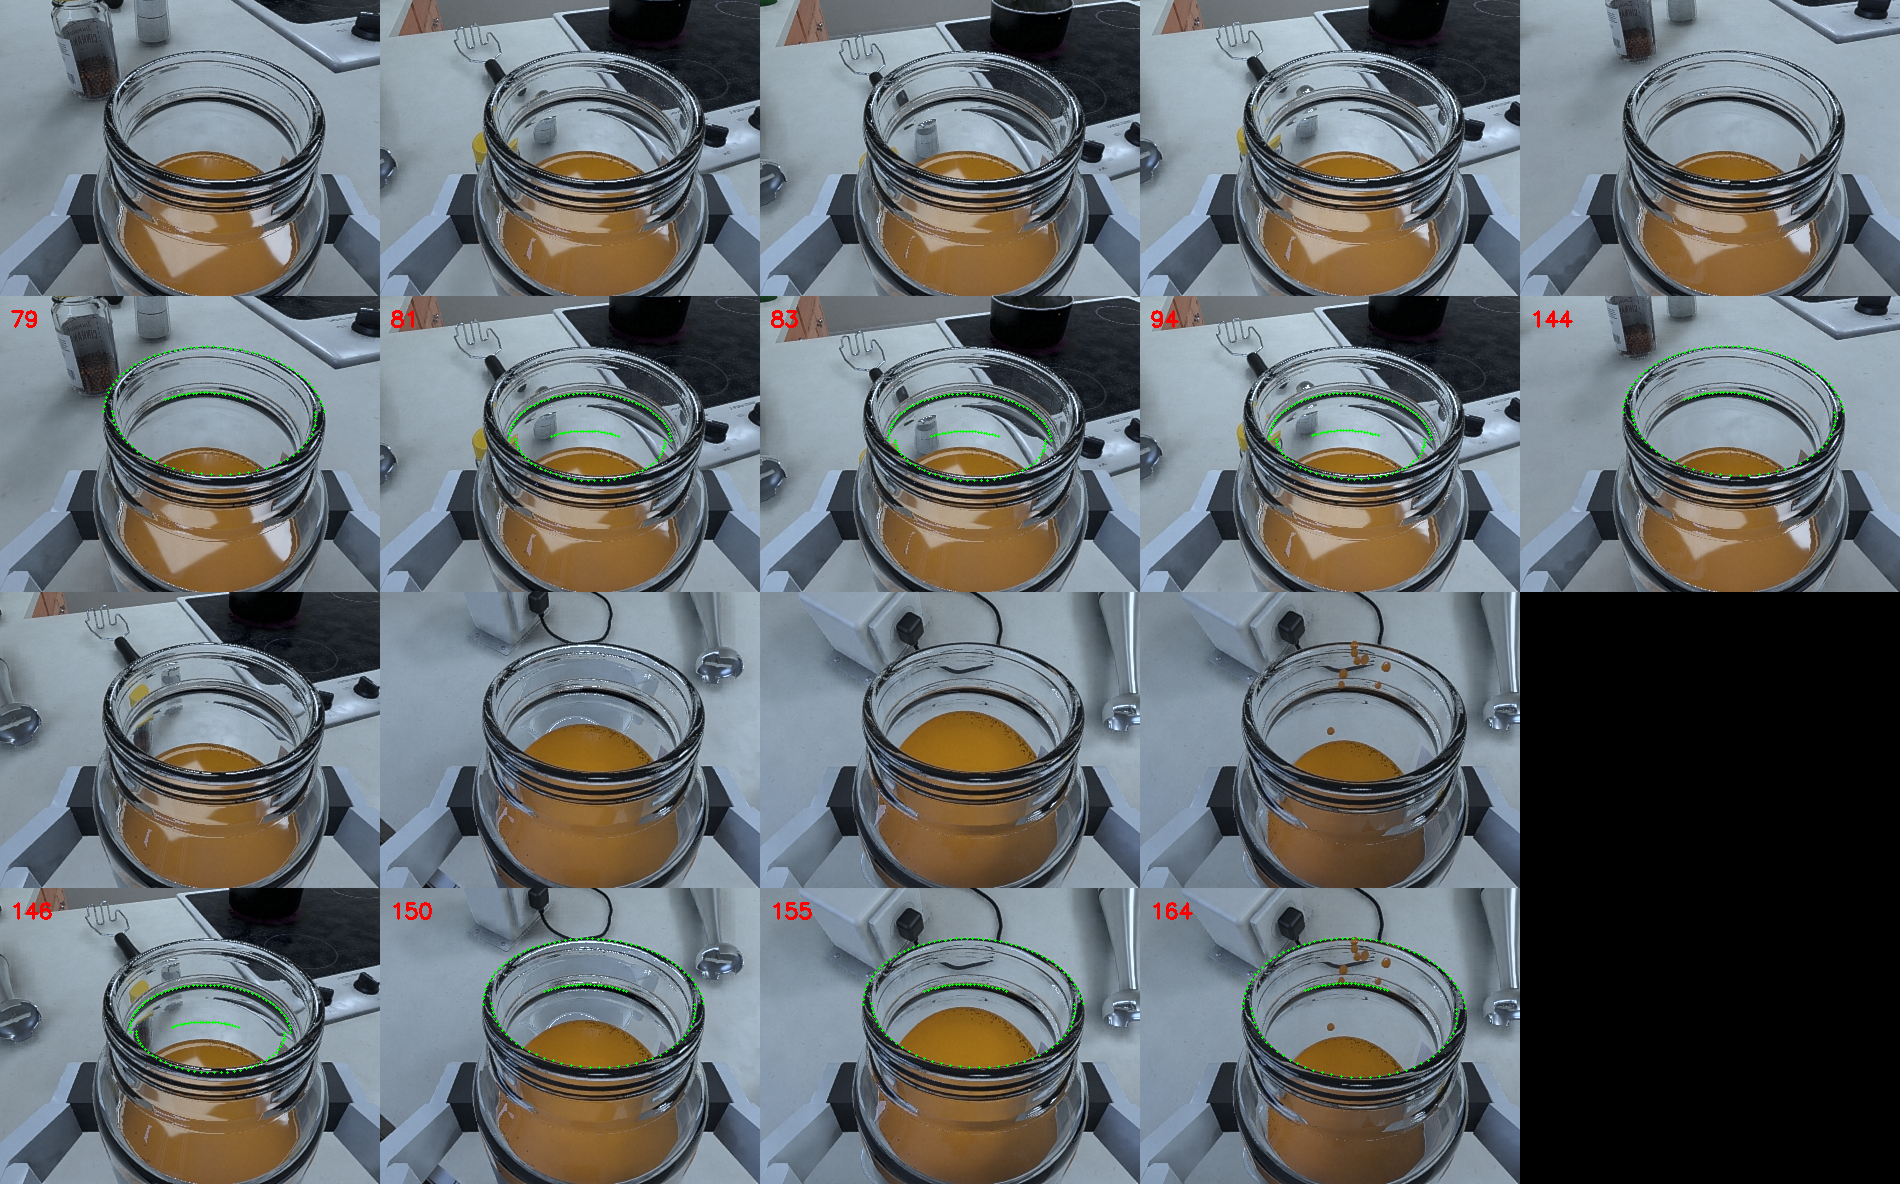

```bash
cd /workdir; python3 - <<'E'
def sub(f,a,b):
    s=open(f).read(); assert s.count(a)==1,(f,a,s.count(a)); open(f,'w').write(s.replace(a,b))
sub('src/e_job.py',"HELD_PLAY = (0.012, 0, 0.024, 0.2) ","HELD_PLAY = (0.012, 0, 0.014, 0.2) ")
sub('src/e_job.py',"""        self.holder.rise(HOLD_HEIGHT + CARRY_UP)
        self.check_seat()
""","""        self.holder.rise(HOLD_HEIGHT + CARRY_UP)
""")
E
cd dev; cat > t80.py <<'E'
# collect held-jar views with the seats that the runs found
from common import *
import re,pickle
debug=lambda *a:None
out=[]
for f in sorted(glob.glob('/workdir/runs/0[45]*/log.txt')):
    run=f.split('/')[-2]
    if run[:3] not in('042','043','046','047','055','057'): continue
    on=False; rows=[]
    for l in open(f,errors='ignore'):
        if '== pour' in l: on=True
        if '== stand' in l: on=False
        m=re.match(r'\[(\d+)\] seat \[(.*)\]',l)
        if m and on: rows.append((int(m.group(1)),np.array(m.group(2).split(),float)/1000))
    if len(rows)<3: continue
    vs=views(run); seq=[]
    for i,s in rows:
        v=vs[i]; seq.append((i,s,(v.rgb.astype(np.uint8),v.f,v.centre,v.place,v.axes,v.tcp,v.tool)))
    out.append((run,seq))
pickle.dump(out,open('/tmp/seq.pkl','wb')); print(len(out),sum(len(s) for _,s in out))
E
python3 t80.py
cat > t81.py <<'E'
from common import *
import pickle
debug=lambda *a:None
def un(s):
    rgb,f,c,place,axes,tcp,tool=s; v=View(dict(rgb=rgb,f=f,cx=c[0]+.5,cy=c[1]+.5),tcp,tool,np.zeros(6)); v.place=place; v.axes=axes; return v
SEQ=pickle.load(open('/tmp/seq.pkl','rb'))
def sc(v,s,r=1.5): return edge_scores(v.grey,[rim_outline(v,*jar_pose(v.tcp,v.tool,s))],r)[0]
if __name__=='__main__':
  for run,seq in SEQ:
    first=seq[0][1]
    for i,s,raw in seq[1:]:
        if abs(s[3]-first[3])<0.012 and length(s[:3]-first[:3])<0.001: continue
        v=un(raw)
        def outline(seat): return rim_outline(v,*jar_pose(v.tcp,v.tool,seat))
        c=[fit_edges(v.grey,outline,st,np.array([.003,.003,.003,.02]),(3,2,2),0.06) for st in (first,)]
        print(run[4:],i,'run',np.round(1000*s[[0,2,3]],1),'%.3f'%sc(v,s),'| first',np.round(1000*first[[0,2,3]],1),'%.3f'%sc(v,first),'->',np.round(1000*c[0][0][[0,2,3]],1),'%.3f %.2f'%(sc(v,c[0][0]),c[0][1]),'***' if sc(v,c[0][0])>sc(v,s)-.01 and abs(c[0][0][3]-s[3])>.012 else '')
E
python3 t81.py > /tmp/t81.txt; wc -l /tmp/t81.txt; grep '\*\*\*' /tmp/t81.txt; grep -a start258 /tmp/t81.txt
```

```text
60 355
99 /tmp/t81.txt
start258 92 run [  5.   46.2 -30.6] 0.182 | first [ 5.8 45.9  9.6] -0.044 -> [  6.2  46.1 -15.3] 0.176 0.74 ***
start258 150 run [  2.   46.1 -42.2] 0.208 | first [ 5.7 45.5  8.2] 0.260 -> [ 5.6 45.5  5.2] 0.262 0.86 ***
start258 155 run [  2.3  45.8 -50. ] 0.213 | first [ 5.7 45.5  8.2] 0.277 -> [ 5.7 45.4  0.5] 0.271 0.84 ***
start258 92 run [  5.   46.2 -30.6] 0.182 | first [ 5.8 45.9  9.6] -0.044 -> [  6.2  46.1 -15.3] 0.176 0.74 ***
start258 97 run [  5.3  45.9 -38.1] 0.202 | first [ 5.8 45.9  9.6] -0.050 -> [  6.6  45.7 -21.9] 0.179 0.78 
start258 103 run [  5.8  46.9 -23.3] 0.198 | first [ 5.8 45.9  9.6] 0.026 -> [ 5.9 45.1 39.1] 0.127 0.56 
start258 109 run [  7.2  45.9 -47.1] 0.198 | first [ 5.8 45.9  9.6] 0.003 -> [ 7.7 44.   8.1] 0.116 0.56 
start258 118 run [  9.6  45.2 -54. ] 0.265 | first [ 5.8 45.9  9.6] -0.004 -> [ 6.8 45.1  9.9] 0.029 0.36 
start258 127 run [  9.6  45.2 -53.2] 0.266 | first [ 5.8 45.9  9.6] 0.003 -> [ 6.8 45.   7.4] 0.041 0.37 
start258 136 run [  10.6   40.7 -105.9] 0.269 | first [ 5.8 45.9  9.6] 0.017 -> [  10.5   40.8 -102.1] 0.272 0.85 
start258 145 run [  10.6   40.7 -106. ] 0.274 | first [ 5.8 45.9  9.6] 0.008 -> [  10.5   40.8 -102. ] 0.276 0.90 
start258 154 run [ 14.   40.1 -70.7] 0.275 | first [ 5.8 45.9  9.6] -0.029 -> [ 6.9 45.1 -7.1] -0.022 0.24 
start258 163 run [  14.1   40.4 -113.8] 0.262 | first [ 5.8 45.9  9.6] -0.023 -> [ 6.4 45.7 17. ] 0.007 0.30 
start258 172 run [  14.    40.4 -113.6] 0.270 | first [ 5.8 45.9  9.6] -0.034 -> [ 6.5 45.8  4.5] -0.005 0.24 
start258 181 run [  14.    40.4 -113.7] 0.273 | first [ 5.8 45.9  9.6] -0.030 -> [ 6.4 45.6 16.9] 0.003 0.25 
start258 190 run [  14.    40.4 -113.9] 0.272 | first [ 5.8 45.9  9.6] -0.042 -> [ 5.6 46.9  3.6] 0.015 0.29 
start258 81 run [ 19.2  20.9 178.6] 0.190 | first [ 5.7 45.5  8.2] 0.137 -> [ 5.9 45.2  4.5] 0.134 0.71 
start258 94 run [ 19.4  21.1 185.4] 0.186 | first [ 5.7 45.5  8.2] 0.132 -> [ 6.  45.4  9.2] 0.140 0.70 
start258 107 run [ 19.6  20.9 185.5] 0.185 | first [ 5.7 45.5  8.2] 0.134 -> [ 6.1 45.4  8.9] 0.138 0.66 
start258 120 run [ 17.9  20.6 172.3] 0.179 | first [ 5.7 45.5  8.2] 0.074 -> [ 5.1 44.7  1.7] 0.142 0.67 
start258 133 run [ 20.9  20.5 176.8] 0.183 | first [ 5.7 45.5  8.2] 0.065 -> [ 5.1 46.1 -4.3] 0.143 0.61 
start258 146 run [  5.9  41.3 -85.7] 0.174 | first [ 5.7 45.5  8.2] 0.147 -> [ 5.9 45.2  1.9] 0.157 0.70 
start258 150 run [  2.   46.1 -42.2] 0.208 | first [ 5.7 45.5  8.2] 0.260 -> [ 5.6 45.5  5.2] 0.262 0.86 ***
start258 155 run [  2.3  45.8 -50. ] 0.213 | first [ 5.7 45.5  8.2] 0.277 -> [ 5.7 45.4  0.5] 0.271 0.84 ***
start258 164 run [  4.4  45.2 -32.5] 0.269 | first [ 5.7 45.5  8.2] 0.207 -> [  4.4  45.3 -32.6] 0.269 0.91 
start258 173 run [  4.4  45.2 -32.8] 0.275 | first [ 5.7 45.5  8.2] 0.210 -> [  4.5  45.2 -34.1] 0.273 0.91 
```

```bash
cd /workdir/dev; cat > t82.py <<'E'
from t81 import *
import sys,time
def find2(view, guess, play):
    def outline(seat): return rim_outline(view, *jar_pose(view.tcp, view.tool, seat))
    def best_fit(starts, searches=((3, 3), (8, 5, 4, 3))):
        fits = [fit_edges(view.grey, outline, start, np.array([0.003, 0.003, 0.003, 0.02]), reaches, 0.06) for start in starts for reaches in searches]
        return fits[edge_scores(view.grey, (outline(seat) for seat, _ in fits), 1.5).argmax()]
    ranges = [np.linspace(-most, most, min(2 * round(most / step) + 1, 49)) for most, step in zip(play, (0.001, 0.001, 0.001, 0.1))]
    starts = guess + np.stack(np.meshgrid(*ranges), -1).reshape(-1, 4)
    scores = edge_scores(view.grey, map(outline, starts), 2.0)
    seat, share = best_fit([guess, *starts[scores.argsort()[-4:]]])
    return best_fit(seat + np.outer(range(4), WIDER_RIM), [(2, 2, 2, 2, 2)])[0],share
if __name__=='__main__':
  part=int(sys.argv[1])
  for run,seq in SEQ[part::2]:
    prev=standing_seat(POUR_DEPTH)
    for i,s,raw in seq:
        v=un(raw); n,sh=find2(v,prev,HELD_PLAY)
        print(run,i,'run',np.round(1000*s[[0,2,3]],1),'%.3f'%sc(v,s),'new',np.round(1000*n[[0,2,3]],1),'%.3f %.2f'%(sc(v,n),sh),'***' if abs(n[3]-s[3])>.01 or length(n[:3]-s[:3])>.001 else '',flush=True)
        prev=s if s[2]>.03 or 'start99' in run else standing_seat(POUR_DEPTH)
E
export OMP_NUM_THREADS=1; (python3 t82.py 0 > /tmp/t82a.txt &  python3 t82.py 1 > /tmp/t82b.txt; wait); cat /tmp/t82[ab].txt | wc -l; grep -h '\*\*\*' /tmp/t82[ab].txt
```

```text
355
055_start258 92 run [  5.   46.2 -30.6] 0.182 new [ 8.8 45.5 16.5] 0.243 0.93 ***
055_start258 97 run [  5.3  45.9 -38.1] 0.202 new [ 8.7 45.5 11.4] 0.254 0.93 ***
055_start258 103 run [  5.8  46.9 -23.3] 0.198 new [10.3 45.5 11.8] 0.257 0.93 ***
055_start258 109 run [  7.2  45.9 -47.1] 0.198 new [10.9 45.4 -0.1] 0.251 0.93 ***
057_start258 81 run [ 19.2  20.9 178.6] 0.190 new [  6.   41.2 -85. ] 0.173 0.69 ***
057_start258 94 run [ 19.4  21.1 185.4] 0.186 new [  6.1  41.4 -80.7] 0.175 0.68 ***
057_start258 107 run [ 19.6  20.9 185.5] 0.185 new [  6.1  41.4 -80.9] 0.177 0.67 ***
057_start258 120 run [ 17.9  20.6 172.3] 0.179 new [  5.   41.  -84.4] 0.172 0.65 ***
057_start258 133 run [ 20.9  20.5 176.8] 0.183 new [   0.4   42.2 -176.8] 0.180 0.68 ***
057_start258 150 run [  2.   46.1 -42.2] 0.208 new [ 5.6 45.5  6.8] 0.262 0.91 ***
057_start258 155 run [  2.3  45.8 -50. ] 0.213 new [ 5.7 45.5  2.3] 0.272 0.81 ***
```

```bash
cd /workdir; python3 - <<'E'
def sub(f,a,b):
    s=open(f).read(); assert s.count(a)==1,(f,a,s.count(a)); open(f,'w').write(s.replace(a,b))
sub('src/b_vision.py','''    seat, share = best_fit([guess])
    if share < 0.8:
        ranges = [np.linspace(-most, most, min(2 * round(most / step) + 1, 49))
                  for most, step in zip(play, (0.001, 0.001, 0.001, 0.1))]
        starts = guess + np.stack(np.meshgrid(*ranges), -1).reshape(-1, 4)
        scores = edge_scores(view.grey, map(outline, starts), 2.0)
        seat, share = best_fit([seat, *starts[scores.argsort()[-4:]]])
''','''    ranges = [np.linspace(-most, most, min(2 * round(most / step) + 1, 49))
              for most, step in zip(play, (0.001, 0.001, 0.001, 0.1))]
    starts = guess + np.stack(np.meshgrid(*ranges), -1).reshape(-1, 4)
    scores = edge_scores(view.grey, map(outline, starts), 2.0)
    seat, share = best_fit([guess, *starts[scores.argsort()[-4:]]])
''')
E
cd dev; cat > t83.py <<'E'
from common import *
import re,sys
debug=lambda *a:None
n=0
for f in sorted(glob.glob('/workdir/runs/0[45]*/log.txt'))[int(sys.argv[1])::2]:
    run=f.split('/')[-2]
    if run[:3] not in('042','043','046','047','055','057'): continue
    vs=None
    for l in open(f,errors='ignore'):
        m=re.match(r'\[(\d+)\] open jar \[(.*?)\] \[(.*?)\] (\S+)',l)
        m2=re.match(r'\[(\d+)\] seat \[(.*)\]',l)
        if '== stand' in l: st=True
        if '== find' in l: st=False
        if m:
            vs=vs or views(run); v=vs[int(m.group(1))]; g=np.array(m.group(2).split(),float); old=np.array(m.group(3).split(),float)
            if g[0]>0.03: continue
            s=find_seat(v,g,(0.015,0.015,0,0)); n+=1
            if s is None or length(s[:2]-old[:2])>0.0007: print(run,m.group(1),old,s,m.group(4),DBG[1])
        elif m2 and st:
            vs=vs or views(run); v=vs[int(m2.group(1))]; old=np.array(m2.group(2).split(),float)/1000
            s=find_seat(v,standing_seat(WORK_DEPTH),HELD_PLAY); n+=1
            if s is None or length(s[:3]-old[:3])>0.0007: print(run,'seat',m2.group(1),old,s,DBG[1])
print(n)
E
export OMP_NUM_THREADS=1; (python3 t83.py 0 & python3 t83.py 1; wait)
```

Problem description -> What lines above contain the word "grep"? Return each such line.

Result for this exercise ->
python3 t81.py > /tmp/t81.txt; wc -l /tmp/t81.txt; grep '\*\*\*' /tmp/t81.txt; grep -a start258 /tmp/t81.txt
export OMP_NUM_THREADS=1; (python3 t82.py 0 > /tmp/t82a.txt &  python3 t82.py 1 > /tmp/t82b.txt; wait); cat /tmp/t82[ab].txt | wc -l; grep -h '\*\*\*' /tmp/t82[ab].txt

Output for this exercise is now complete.